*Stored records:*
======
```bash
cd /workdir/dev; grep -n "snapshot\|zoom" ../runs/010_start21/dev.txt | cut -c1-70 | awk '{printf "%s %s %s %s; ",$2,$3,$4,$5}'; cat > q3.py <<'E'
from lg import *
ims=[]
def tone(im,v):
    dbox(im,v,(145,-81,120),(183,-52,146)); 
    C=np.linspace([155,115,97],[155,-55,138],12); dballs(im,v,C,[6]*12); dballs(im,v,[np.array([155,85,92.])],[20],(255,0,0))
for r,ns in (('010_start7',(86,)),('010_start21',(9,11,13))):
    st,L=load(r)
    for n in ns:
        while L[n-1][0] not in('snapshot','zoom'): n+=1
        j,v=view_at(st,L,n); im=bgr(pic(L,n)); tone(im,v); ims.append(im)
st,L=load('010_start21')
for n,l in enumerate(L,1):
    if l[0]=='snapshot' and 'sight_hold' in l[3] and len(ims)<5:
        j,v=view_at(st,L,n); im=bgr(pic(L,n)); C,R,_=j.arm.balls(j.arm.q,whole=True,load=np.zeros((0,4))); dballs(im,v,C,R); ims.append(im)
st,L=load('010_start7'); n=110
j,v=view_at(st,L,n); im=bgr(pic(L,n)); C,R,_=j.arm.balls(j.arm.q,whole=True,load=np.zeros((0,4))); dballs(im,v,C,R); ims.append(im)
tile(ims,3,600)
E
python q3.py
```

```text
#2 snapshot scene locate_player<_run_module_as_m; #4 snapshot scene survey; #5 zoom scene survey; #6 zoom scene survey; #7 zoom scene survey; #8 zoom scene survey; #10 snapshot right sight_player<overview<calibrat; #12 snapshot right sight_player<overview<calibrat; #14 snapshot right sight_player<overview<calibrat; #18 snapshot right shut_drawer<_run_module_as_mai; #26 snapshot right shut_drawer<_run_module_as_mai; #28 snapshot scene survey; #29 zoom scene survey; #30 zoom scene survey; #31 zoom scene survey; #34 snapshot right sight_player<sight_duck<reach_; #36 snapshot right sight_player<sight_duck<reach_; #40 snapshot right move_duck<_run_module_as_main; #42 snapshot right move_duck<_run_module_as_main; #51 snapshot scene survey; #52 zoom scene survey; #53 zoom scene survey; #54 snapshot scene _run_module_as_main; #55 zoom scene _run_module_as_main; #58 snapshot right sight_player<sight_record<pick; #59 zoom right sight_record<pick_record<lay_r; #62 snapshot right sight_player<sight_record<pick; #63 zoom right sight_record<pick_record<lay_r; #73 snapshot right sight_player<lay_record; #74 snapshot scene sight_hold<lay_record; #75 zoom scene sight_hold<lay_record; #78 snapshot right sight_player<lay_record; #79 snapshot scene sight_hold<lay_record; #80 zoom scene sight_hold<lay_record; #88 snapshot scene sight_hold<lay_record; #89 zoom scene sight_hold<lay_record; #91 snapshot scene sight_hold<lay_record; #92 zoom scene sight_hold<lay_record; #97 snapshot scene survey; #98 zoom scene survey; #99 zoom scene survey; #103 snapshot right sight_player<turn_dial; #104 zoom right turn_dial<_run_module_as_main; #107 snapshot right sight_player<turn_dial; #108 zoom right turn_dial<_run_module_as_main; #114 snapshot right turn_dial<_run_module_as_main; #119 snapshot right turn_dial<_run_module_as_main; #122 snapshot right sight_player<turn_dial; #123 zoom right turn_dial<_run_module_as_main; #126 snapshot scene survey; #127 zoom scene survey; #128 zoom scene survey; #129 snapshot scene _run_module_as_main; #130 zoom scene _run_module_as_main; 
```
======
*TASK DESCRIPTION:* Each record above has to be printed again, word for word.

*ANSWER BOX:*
```bash
cd /workdir/dev; grep -n "snapshot\|zoom" ../runs/010_start21/dev.txt | cut -c1-70 | awk '{printf "%s %s %s %s; ",$2,$3,$4,$5}'; cat > q3.py <<'E'
from lg import *
ims=[]
def tone(im,v):
    dbox(im,v,(145,-81,120),(183,-52,146)); 
    C=np.linspace([155,115,97],[155,-55,138],12); dballs(im,v,C,[6]*12); dballs(im,v,[np.array([155,85,92.])],[20],(255,0,0))
for r,ns in (('010_start7',(86,)),('010_start21',(9,11,13))):
    st,L=load(r)
    for n in ns:
        while L[n-1][0] not in('snapshot','zoom'): n+=1
        j,v=view_at(st,L,n); im=bgr(pic(L,n)); tone(im,v); ims.append(im)
st,L=load('010_start21')
for n,l in enumerate(L,1):
    if l[0]=='snapshot' and 'sight_hold' in l[3] and len(ims)<5:
        j,v=view_at(st,L,n); im=bgr(pic(L,n)); C,R,_=j.arm.balls(j.arm.q,whole=True,load=np.zeros((0,4))); dballs(im,v,C,R); ims.append(im)
st,L=load('010_start7'); n=110
j,v=view_at(st,L,n); im=bgr(pic(L,n)); C,R,_=j.arm.balls(j.arm.q,whole=True,load=np.zeros((0,4))); dballs(im,v,C,R); ims.append(im)
tile(ims,3,600)
E
python q3.py
```

```text
#2 snapshot scene locate_player<_run_module_as_m; #4 snapshot scene survey; #5 zoom scene survey; #6 zoom scene survey; #7 zoom scene survey; #8 zoom scene survey; #10 snapshot right sight_player<overview<calibrat; #12 snapshot right sight_player<overview<calibrat; #14 snapshot right sight_player<overview<calibrat; #18 snapshot right shut_drawer<_run_module_as_mai; #26 snapshot right shut_drawer<_run_module_as_mai; #28 snapshot scene survey; #29 zoom scene survey; #30 zoom scene survey; #31 zoom scene survey; #34 snapshot right sight_player<sight_duck<reach_; #36 snapshot right sight_player<sight_duck<reach_; #40 snapshot right move_duck<_run_module_as_main; #42 snapshot right move_duck<_run_module_as_main; #51 snapshot scene survey; #52 zoom scene survey; #53 zoom scene survey; #54 snapshot scene _run_module_as_main; #55 zoom scene _run_module_as_main; #58 snapshot right sight_player<sight_record<pick; #59 zoom right sight_record<pick_record<lay_r; #62 snapshot right sight_player<sight_record<pick; #63 zoom right sight_record<pick_record<lay_r; #73 snapshot right sight_player<lay_record; #74 snapshot scene sight_hold<lay_record; #75 zoom scene sight_hold<lay_record; #78 snapshot right sight_player<lay_record; #79 snapshot scene sight_hold<lay_record; #80 zoom scene sight_hold<lay_record; #88 snapshot scene sight_hold<lay_record; #89 zoom scene sight_hold<lay_record; #91 snapshot scene sight_hold<lay_record; #92 zoom scene sight_hold<lay_record; #97 snapshot scene survey; #98 zoom scene survey; #99 zoom scene survey; #103 snapshot right sight_player<turn_dial; #104 zoom right turn_dial<_run_module_as_main; #107 snapshot right sight_player<turn_dial; #108 zoom right turn_dial<_run_module_as_main; #114 snapshot right turn_dial<_run_module_as_main; #119 snapshot right turn_dial<_run_module_as_main; #122 snapshot right sight_player<turn_dial; #123 zoom right turn_dial<_run_module_as_main; #126 snapshot scene survey; #127 zoom scene survey; #128 zoom scene survey; #129 snapshot scene _run_module_as_main; #130 zoom scene _run_module_as_main; 
```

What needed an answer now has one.